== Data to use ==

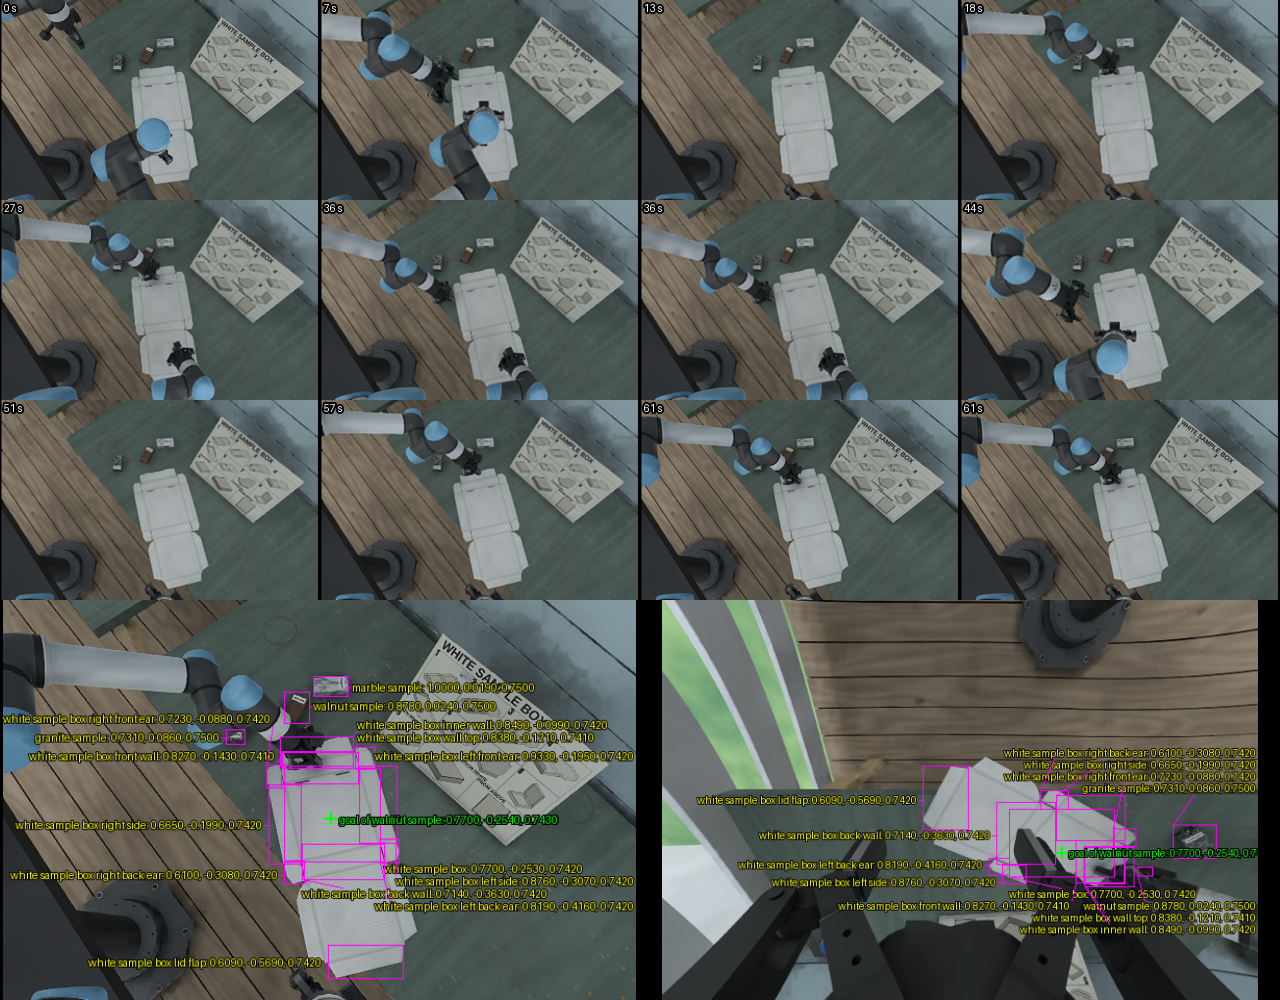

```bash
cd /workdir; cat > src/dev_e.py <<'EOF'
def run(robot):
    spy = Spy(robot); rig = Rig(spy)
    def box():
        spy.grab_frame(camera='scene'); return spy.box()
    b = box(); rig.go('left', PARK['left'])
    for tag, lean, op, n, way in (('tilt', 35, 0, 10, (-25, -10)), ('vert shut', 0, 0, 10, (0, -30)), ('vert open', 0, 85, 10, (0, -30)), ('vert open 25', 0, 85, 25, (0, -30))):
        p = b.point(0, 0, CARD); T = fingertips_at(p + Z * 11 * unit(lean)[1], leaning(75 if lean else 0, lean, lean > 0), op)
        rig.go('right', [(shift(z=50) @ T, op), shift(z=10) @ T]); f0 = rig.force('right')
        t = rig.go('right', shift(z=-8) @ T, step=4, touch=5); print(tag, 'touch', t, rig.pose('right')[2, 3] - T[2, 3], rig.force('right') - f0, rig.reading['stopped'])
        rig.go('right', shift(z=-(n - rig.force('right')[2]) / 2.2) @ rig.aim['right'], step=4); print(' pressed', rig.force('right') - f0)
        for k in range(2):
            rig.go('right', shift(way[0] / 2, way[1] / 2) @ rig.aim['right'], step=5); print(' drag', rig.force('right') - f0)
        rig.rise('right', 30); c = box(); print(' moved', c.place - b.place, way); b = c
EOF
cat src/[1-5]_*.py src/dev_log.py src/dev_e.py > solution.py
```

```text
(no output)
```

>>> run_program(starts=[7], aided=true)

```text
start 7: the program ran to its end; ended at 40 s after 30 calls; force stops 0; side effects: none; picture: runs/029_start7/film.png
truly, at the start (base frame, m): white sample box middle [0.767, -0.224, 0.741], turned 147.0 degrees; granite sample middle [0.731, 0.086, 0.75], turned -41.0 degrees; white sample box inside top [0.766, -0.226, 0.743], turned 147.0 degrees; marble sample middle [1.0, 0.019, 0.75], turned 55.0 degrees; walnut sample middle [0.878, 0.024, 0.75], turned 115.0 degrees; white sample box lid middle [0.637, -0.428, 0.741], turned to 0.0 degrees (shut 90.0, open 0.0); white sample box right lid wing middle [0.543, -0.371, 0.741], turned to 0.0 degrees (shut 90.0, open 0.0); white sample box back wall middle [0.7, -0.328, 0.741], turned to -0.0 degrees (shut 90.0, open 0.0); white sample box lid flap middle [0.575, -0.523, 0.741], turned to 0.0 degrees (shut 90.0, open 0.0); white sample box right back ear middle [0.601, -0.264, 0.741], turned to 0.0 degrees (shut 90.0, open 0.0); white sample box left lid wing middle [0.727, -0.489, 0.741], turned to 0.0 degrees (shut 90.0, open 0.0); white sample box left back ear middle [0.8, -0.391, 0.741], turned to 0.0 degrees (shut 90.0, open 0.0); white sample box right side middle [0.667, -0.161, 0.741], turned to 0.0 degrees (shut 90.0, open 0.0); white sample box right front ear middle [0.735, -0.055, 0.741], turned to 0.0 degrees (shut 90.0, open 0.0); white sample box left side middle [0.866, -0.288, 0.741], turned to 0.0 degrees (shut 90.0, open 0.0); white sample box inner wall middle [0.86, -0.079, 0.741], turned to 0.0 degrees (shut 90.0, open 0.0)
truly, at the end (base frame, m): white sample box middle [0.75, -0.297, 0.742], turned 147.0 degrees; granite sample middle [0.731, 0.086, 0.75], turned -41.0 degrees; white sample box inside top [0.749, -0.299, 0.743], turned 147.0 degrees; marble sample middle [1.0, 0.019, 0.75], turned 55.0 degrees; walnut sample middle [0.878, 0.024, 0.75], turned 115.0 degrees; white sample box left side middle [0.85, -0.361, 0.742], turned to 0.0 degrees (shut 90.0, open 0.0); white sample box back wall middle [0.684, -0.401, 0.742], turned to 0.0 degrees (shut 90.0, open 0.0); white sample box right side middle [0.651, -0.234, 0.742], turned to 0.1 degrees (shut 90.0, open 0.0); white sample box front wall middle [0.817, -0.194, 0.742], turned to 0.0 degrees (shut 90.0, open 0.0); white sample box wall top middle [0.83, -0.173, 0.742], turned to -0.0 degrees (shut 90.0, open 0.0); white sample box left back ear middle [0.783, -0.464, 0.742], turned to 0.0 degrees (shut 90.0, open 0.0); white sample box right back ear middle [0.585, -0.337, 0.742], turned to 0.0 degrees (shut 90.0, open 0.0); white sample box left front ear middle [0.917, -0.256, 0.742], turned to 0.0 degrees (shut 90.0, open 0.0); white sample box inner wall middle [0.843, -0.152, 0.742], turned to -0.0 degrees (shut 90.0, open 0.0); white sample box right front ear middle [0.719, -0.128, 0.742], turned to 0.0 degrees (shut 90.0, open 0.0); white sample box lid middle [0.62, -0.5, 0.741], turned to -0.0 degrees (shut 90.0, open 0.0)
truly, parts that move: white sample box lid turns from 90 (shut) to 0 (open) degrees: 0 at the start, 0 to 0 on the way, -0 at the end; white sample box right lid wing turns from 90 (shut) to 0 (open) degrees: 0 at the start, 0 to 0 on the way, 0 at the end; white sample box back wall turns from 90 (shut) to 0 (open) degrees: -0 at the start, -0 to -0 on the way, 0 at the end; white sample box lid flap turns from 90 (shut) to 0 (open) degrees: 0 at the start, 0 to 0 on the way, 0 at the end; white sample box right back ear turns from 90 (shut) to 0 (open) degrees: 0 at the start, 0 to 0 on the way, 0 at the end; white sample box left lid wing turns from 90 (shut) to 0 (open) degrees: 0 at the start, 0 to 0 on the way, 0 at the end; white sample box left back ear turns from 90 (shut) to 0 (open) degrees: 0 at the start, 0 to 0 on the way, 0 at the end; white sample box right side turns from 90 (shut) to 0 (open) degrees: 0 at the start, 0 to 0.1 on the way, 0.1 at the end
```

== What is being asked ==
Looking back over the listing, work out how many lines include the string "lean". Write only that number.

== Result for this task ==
2